We had another amazing time in Guatemala this year training further comadronas. We spent our time in the Department of San Marcos, in 2 different areas. During our first week, we trained 40 from rural areas NW of San Marcos itself, near the base of Tajumulco volcano.
Some of the hamlets were more than 2 hours away. Many of our participants were young women with the desire to become comadronas in their communities. There were also 4 volunteer paramedics in the group with the remainder being comadronas with varying degrees of experience.
Our second week was in Sipacapa, which is the center for many very small and remote rural communities. This town of 18,000 has a very poorly equipped Public Health Unit and there are no physicians. The nearest National Hospital is at least 1 hour away and often lacks necessary medications and equipment and at times, the necessary trained personnel. The area has a lot of infrastructural issues as well, which we experienced first hand. For many communities the only access is via poorly maintained dirt roads. The town is frequently without electricity and/or water. Thirty participants were comadronas with a lot of experience, 2 were volunteer paramedics and the remaining 8 were aspiring to become comadronas.
Both weeks, we had the support of the municipalities as well as ADIMAM, which is a group with oversight over 16 municipalities to ensure that locals benefit from funds given specifically to improve quality of life. They provided a midmorning snack and hot lunch for all participants, as well as accommodation and meals for the team. They also provided good spaces in each town for the training to take place.
This year our team was composed of 4 Canadians, Dr. Ruth Brighouse, an obstetrical doctor from Kamloops, Birte Paschen, a registered midwife from Vernon, Shannon Greenwood, a registered midwife from Haida Gwaii and myself, a maternity nurse from Salmon Arm. We continue to be blessed to have our Guatemalan teammates: Cenaida Juarez, our co-ordinator, Gloria Cutuj, our practising comadrona, and Gaby Castellanos, a nutritionist and comadrona. All are amazing educators!

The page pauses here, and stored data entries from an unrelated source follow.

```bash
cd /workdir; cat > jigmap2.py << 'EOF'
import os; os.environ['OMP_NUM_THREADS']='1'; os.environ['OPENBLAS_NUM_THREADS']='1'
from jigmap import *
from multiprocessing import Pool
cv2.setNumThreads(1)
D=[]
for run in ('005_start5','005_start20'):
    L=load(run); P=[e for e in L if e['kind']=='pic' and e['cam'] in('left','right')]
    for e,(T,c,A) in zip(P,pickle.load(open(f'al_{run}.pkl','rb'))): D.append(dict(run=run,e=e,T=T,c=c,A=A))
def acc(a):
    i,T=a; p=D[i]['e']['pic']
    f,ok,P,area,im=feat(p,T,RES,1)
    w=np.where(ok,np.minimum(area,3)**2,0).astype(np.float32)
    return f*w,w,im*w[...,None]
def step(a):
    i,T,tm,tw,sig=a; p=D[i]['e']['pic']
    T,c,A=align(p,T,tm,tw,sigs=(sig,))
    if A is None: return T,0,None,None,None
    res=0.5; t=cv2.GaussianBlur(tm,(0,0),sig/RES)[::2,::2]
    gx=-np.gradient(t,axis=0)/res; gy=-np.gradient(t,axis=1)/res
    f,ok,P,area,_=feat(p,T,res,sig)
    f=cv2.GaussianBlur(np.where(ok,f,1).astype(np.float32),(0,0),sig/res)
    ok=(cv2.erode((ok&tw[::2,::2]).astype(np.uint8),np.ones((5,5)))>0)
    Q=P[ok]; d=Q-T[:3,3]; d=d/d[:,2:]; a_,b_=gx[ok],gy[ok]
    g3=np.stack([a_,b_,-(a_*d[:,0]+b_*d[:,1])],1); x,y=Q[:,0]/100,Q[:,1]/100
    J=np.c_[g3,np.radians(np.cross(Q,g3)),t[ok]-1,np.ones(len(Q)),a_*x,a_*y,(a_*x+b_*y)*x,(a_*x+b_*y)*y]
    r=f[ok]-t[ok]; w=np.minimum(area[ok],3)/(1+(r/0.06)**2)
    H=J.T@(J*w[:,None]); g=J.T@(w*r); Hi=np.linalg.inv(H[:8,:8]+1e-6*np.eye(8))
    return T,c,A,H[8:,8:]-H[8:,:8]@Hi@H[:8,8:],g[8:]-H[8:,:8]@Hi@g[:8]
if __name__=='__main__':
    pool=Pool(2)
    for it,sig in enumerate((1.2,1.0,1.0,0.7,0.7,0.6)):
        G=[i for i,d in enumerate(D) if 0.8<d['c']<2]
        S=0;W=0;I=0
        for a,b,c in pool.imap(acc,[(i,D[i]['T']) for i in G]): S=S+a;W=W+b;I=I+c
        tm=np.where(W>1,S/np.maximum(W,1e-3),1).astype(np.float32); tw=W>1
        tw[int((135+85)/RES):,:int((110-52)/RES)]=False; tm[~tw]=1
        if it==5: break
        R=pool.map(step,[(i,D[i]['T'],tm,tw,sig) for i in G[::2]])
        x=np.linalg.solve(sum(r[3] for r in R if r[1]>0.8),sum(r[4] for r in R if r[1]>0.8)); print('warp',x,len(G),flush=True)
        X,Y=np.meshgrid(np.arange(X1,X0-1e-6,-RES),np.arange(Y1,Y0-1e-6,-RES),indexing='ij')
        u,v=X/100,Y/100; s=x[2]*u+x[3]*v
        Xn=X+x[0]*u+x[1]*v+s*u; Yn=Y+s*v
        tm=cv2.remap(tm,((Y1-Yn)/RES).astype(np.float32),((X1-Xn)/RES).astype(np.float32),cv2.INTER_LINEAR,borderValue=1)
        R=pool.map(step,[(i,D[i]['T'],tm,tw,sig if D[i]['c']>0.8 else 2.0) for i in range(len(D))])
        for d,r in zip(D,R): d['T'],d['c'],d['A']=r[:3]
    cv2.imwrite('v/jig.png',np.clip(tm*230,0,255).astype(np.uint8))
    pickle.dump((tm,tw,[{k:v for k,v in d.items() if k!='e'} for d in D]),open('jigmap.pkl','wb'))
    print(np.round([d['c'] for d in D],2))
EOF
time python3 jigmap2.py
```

Our course gives the students the knowledge and skills to assess pregnant women during their pregnancy to help prevent complications from arising as well as skills needed should an emergency arise during the birth. Once again, it was remarkable to see the students so intrigued by what they were learning. In spite of some having had some previous training, their desire to learn was palpable! We continually heard that this was the first time they had experienced a “hands-on” type course. Of course, the hands-on nature of our course also ensures that the students learn the skills we teach. We are also able to assess their newly learned skills and knowledge as we continue throughout each week.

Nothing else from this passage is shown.